Three Monkeys Online

A Curious, Alternative Magazine

Bloomin’ Marvellous! Joyce and Trieste.

As the world and his wife, in Joycean terms, turn their attention to Dublin, to celebrate the 100th anniversary of the fictional event of Bloomsday, it seems almost as if a lone Irish voice is reminding us that Joyce wrote most of his work outside of Ireland, and in particular a large part of it in the Italian City of Trieste.

Dr. John McCourt, an Irishman who settled in Trieste, and who has worked on Joyce related material for over ten years, has recently published The Years of Bloom: James Joyce in Trieste 1904-1920. He’s at pains to point out, particularly now, as Dublin is taken over by Bloomsday Breakfast parties, that Joyce took a huge amount of influence from the Italian city on the Adriatic. “The received wisdom of it was that Trieste didn’t influence Joyce at all. That was what his brother Stanislaus said, and that was largely what Richard Ellman, and the critics who followed on from him, said. They depicted the Trieste years as very difficult years, years of poverty, of difficulties getting published, and all of that is true, but at the same time the years in Trieste were his richest creative period. It’s the period when he finished Dubliners, wrote all of Portrait of the Artist as a young man, wrote a good deal of Ulysses and planned the rest of the novel, wrote Giacomo Joyce, so they’re very, very creative years, despite the personal problems he had here”.

Joyce famously remarked that if Dublin were razed to the ground Ulysses could be used as a blueprint for rebuilding it, so the emphasis that McCourt wishes to give Trieste may at first seem strange. “I’ve been described by the Irish Times as a ‘Maverick’. But I’m clear to point out that Ireland was Joyce’s primary source. Nobody could challenge that. What I’m pointing out is that Joyce was a little like a vacuum cleaner who sucked up whatever he needed, to write, wherever he was. Trieste was obviously a place where he felt he could write, where he felt he could gather material for his writing”.

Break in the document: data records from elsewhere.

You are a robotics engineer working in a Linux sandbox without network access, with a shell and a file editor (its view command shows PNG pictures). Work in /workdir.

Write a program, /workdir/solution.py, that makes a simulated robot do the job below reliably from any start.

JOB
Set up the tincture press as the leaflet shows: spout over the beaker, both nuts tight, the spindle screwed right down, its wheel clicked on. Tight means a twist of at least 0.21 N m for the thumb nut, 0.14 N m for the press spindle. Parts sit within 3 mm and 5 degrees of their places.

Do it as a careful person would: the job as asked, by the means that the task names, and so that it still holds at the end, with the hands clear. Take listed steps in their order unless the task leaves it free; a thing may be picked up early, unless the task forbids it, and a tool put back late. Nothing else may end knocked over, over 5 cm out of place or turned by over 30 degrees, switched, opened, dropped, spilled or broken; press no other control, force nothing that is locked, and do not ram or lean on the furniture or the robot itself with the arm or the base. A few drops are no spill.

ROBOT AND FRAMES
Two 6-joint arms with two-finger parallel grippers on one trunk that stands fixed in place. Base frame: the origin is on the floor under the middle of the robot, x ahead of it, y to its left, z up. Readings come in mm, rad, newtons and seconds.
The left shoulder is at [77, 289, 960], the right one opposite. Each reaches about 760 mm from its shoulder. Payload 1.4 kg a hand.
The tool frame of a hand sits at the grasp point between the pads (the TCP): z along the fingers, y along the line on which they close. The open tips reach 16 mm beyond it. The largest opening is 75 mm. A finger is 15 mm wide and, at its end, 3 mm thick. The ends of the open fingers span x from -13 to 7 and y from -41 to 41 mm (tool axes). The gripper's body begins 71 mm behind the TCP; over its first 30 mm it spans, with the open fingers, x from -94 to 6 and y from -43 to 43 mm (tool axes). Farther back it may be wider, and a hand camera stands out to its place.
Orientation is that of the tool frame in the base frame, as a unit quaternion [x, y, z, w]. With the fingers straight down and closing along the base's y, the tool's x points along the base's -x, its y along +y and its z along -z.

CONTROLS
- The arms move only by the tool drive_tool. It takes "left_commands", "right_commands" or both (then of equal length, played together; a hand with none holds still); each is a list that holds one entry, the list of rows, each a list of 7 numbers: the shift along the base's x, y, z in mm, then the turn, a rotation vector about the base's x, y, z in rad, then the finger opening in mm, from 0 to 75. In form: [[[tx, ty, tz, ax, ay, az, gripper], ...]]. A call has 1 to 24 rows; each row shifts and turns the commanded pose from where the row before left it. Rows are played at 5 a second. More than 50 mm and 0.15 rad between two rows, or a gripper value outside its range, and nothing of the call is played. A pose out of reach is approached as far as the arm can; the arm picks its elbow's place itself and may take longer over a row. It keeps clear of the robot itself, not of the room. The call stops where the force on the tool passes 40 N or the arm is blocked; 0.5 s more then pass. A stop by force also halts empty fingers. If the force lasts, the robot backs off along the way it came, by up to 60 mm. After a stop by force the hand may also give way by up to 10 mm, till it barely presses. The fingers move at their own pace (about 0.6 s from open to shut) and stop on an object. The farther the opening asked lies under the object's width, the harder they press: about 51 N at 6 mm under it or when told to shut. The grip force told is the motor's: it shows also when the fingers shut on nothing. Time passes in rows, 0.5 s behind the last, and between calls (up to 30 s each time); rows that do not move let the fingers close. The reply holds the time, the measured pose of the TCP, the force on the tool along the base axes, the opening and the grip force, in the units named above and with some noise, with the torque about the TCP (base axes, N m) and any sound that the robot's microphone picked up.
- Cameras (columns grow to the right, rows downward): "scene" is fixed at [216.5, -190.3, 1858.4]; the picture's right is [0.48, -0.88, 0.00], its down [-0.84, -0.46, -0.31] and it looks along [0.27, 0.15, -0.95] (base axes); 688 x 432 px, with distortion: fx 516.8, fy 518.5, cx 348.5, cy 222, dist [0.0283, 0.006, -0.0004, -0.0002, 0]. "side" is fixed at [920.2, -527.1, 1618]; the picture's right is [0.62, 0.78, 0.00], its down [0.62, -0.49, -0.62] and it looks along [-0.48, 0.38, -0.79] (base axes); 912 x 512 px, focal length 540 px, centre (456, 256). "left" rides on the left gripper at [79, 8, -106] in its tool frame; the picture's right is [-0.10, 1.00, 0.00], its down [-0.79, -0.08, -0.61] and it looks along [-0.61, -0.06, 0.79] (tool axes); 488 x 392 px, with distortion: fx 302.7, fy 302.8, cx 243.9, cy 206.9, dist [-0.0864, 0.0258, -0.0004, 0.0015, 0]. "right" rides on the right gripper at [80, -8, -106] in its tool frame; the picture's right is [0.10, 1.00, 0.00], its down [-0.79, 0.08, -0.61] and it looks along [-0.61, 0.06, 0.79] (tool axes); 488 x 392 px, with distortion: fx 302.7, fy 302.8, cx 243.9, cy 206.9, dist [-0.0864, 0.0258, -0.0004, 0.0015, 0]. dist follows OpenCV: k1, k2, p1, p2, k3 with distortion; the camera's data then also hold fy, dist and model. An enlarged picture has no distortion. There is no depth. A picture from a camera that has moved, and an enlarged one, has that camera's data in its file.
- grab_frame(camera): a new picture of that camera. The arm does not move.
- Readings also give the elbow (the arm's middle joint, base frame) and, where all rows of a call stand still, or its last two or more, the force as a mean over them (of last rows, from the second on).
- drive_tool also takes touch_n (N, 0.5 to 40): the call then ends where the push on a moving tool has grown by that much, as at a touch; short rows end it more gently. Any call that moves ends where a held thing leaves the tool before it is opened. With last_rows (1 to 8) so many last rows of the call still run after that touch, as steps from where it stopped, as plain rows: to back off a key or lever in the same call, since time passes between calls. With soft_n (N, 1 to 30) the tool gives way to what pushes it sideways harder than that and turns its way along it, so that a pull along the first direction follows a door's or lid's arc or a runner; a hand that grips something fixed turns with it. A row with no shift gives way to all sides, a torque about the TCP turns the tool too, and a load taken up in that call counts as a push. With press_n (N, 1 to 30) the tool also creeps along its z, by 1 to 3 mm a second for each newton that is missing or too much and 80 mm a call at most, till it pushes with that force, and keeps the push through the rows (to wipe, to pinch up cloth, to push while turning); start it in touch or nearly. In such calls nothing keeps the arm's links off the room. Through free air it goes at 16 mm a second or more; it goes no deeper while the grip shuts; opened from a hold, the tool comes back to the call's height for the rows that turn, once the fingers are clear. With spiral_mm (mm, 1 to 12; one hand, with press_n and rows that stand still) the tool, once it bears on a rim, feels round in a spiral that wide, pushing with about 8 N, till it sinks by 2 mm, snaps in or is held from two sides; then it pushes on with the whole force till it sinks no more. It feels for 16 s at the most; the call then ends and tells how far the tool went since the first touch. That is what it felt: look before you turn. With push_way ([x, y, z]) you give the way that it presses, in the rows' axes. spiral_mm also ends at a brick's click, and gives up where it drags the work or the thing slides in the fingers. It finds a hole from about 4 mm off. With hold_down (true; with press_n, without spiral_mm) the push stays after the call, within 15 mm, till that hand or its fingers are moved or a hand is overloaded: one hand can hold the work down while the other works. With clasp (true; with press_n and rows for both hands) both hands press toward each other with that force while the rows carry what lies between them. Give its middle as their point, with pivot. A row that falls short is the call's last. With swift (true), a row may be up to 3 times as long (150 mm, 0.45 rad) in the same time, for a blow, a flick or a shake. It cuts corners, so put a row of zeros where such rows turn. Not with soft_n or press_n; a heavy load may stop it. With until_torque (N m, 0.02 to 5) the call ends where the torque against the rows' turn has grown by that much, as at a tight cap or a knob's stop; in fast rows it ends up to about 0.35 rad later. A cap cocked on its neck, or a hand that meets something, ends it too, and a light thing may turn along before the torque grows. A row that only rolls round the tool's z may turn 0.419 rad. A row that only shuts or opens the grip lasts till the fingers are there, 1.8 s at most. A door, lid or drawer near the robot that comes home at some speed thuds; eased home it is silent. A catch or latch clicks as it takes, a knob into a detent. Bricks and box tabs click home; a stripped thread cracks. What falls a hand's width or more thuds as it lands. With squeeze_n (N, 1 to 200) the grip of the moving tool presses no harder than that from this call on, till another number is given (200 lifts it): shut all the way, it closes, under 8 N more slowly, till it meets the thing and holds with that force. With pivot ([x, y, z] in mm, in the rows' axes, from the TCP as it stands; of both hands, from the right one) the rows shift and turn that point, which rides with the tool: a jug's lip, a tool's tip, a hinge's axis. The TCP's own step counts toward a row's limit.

And what in particular were the influences and material that he picked up, and for example how is it manifested? “The influence of Trieste is there on all levels. To take one example, the influence of the Jewish culture of Trieste, which is fundamental. Leopold and Molly Bloom owe more to Trieste possibly even than they do to Dublin. They’re both middle-European characters if you like. Leopold has this Hungarian background which corresponds very much to the background of many of the Triestine Jews that Joyce was meeting, and it doesn’t correspond to the type of Jewish background that was typical in Dublin at that time. Joyce is more faithful to what his Triestine friends were telling him, rather than what was going on in Dublin. Also, Trieste, a Mediterranean port, the only one that Joyce knew, becomes a surrogate for Gibraltar for Molly Bloom and her recollections, which she remembers in her monologue. “The Greeks and the Jews and the Arabs and the devil knows whoelse from all the ends of Europe”[Editor’s note Ulysses Molly Bloom’s soliloquy]. She’s talking about Gibraltar, but it could well have been Trieste – the Trieste that Joyce lived in. A cosmopolitan city with people from all over Europe living there. Joyce creates a very European Dublin from Trieste, far more European than Dublin probably was at that time. A far more European Dublin than for example, the dirty, provincial, city of Dubliners.”

How did McCourt come to study and work on Joyce? He was educated at Belvedere College (one of Joyce’s schools) and arrived in Trieste, a deliberate following in Joyce’s footsteps? “(Laughs) Well, I had the good fortune to meet my wife, while I was attending the James Joyce Summer School in U.C.D, and it was for her that I moved to Trieste, not for James Joyce, and that’s important to underline! My first approach to Joyce was in school, in religion class in fact. We did a small course on Joyce and Thomas Merton, two men struggling with problems of faith. Joyce in Portrait of the Artist as a young man, Merton in The Seven Storey Mountain, and that was the first time that I read Joyce at all – it was an important beginning. After moving to Trieste it was a couple of years before I returned to Joyce, and the idea came to me for the book. After living here a couple of years, I began to realise that he couldn’t have lived here for all those years and not have been influenced by the place”.